Consolidated revenue for the six months to end September for the media group was up by 22 percent overall, weighing in at 23 billion rand ($2.6 billion).

Core headline earnings per share also grew by 15 percent, up to 10.62 rand ($1.2), totalling 4.1 billion rand ($463.5 million).

On a breakdown of different segment results, the company attributed its strong six month performance to the internet segment, with particular success in the e-commerce business which is the on-going focal point of the company’s growth plan.

Revenues from the e-commerce activities of the media group showed tremendous growth, up 61 percent totalling 4 billion rand ($452 million), of which 27 percent was organic growth.

Speaking on the success of the internet based commerce segment of the business group and prospects for this section of the company, Naspers Chairman Ton Vosloo said in a statement: “The group continues to grow organically, with an increasing focus on e-commerce…In addition, we have invested 4.5 billion rand ($509 million) year to date in acquiring new businesses in this area.”

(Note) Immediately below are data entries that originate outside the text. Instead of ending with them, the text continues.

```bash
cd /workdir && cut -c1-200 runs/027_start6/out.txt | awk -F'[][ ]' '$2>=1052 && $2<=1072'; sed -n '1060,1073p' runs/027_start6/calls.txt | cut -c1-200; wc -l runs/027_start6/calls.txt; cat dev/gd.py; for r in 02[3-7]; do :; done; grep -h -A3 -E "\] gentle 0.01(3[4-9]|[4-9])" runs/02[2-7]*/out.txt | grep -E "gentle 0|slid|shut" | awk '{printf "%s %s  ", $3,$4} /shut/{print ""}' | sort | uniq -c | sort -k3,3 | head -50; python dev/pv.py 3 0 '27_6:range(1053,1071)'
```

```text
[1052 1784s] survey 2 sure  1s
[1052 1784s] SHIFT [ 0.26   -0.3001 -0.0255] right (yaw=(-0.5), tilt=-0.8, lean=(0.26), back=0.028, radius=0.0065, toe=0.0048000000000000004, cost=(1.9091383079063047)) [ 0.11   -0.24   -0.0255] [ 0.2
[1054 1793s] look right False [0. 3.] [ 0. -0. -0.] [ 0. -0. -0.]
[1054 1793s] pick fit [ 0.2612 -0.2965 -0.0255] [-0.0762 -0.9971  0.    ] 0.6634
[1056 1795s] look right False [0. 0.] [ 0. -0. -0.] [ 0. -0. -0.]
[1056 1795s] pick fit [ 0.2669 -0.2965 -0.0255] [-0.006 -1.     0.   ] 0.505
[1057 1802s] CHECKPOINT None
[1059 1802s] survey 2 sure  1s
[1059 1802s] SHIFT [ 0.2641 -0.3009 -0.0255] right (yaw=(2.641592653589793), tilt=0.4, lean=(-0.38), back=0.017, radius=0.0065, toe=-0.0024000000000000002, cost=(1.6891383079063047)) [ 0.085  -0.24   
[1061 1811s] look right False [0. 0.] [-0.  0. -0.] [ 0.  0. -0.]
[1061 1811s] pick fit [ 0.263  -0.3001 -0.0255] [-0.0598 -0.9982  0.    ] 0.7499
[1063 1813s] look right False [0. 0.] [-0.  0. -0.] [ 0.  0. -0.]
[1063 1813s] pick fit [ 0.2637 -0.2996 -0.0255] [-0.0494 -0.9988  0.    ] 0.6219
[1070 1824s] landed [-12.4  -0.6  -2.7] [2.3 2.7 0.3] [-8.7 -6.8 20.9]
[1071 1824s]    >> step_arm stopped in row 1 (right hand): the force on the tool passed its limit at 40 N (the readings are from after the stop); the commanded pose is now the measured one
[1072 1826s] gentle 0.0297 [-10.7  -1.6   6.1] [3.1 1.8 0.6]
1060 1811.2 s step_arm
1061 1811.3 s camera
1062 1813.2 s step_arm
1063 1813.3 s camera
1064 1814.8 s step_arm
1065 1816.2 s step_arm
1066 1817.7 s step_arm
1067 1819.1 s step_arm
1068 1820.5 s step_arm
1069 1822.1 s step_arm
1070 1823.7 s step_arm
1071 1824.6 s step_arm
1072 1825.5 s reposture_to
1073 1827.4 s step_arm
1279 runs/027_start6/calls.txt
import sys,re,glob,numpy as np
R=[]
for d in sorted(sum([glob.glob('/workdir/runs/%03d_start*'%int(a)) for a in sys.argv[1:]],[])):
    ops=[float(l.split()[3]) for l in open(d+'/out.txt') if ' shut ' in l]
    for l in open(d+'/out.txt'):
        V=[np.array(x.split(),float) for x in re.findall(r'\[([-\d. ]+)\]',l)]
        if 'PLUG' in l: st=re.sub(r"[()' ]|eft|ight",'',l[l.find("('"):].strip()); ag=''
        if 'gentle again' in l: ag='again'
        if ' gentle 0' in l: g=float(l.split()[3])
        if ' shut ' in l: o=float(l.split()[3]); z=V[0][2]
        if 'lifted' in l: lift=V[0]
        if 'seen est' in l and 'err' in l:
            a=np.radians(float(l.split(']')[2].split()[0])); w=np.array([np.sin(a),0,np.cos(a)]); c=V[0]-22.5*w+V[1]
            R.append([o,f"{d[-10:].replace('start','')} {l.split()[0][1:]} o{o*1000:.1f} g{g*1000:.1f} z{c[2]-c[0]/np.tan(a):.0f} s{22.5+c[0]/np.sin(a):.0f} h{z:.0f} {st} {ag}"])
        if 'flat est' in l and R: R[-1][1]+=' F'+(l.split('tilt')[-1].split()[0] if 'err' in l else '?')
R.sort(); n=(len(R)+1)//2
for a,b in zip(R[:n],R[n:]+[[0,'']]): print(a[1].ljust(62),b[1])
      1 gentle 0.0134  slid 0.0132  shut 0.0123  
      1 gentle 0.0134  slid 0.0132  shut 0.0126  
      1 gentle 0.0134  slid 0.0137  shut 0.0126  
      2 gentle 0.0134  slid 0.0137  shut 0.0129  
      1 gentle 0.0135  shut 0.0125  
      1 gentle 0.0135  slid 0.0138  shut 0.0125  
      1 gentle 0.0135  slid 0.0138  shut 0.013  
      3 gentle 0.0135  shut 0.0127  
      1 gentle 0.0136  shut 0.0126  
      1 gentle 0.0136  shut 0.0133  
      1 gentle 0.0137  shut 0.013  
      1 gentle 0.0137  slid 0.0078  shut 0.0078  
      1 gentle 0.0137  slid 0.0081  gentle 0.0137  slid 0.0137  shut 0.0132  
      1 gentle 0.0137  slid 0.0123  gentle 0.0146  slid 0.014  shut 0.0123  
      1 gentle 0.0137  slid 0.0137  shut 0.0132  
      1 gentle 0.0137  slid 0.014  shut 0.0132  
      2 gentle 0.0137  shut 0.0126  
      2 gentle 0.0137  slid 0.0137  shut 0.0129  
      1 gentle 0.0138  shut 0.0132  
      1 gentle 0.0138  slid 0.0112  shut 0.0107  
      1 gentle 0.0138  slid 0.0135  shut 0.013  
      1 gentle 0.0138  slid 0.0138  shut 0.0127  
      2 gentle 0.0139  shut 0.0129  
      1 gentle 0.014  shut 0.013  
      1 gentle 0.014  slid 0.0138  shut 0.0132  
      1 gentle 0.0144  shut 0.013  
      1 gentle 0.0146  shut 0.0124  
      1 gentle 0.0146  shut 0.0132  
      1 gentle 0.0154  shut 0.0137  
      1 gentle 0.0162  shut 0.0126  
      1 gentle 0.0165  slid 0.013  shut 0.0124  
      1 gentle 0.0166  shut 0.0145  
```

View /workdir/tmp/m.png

In the pay-television segment, growth was also apparent, with revenues expanding by 19 per cent to 14.4 billion rand ($1.6 billion) in the six month period. The subscriber base of the pay-television section of the group also grew significantly in the half year, with net growth of 393,000 over the period bringing the subscriber base to 6 million homes spanning 48 African countries.

The media group did experience heightened costs on a number of levels, but none which would substantially impact on the positive trends demonstrated in the half year results. In the e-commerce segment trading losses had to be borne as the company continued a push to expand e-commerce platforms; while in the pay-television segment certain costs were incurred as a result of on-going necessary upgrades to the infrastructure, and costs pursuant to the digital migration in a number of countries in which Naspers operates.

As to the original print operations of the media group, the company conceded that South African operations “were strained by the challenging economic climate,” adding that nonetheless the segment was experiencing “steady growth”.

“During the next six months we’ll keep growing our e-commerce operations across emerging markets,” concluded Naspers CEO Koos Bekker. “We intend to step up the gas and as a result development spend will accelerate in the second half of the year.”